5. The hosting industry is just getting started

The hosting industry is still in its early stages.其竞争策略大致可分为两种。

The first is early market entry, such as Coinbase Custody, has established market dominance by building institutional trust and a strong customer base ahead of its competitors.
The second is service diversification, such as BitGo, which achieves differentiated competition by providing services such as staking, RWA tokenization and lending.

As digital asset markets shift from retail dominance to institutional participation, custody service providers are working to develop bank-grade infrastructure and audit frameworks that meet institutional standards.At the same time, technology infrastructure providers that can help new entrants build compliant hosting systems are also receiving increasing attention.

However, successful market entry depends on a deep understanding of local regulatory frameworks and ecosystem dynamics.

  • in the united states, obtaining regulatory approval is critical to establishing institutional credibility, although new entrants must compete with Coinbase Custody’s strong position.

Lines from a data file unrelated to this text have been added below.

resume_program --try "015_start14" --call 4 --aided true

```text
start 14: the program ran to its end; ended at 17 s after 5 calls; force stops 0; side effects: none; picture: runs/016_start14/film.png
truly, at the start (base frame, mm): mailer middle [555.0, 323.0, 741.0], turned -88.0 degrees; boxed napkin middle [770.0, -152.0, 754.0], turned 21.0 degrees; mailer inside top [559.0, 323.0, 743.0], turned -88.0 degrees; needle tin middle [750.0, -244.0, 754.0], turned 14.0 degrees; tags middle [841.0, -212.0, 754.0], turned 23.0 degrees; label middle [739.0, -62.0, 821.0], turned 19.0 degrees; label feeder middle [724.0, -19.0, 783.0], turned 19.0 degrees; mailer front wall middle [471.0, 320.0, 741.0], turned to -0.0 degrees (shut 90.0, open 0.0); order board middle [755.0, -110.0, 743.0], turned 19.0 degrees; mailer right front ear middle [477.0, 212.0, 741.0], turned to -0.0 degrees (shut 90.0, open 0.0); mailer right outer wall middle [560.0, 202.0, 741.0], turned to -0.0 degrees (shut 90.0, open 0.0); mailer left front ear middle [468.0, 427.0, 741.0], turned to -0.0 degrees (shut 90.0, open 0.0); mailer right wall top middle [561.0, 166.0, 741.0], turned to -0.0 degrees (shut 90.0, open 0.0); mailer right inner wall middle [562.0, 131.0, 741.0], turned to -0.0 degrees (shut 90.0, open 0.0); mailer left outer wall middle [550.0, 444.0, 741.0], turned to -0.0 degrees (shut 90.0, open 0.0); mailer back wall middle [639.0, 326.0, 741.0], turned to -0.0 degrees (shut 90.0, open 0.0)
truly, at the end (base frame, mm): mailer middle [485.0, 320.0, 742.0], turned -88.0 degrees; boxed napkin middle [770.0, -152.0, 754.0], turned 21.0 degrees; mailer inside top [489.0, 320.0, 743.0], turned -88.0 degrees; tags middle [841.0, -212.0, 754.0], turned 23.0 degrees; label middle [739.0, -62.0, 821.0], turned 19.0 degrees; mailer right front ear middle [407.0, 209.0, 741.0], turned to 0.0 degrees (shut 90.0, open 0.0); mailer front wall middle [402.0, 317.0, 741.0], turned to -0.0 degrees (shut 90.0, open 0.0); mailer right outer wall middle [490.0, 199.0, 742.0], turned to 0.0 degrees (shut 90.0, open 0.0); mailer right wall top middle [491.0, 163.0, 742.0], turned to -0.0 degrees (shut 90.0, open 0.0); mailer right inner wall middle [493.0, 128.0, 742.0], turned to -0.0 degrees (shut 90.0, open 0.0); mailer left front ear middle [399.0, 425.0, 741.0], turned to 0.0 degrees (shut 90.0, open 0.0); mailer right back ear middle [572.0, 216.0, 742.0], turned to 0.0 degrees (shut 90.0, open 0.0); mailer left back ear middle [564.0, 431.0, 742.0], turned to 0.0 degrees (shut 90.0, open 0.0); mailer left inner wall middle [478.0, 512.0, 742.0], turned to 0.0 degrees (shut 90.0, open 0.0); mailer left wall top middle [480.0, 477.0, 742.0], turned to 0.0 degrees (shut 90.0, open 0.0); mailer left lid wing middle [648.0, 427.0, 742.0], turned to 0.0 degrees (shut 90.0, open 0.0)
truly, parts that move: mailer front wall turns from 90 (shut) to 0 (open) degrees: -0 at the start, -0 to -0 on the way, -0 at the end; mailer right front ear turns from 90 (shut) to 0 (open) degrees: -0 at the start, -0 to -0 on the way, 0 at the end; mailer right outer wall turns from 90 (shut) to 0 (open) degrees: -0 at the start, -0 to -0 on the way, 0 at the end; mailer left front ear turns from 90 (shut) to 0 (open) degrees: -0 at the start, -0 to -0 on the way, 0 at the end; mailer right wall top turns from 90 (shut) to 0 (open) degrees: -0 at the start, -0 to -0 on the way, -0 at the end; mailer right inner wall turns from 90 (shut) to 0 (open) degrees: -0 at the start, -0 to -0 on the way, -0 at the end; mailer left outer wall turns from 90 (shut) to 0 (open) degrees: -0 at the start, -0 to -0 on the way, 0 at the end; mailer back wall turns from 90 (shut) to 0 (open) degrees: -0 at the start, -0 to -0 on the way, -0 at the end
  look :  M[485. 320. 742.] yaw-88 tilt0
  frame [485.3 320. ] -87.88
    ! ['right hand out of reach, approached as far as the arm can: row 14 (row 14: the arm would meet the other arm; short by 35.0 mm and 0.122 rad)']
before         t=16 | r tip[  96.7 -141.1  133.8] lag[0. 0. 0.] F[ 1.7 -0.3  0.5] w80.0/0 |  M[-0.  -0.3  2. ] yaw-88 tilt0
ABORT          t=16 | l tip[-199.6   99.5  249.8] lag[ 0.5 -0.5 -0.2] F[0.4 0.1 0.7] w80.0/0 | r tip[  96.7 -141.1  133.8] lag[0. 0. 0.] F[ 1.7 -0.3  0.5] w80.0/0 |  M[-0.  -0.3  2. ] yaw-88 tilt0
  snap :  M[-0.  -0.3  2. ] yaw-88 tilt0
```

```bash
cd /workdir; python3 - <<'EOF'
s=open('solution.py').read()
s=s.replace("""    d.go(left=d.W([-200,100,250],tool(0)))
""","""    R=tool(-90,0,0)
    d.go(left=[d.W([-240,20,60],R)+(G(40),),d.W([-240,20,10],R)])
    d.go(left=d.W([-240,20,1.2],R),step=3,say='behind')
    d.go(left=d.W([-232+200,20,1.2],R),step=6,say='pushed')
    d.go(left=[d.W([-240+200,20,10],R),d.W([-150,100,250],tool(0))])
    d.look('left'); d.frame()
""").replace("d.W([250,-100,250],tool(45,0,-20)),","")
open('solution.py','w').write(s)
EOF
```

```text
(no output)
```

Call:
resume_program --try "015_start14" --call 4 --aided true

  • in Hong Kong and Singapore, success relies on a cooperative model with banks under clear supervision.

  • in Japan, strict customer asset protection rules make establishing partnerships with large domestic financial institutions a prerequisite for entering the market.

  • in korea, the players are diverse, but institutional involvement is still evolving and there is still room for growth once regulatory transparency improves.

Ultimately, companies seeking to enter the hosting market must prioritize precision over speed.Sustainable growth depends on accurately analyzing local regulations and designing robust partnership structures with financial institutions.Even latecomers can find meaningful opportunities as long as their business models comply with regulatory requirements and they build reliable local partnerships.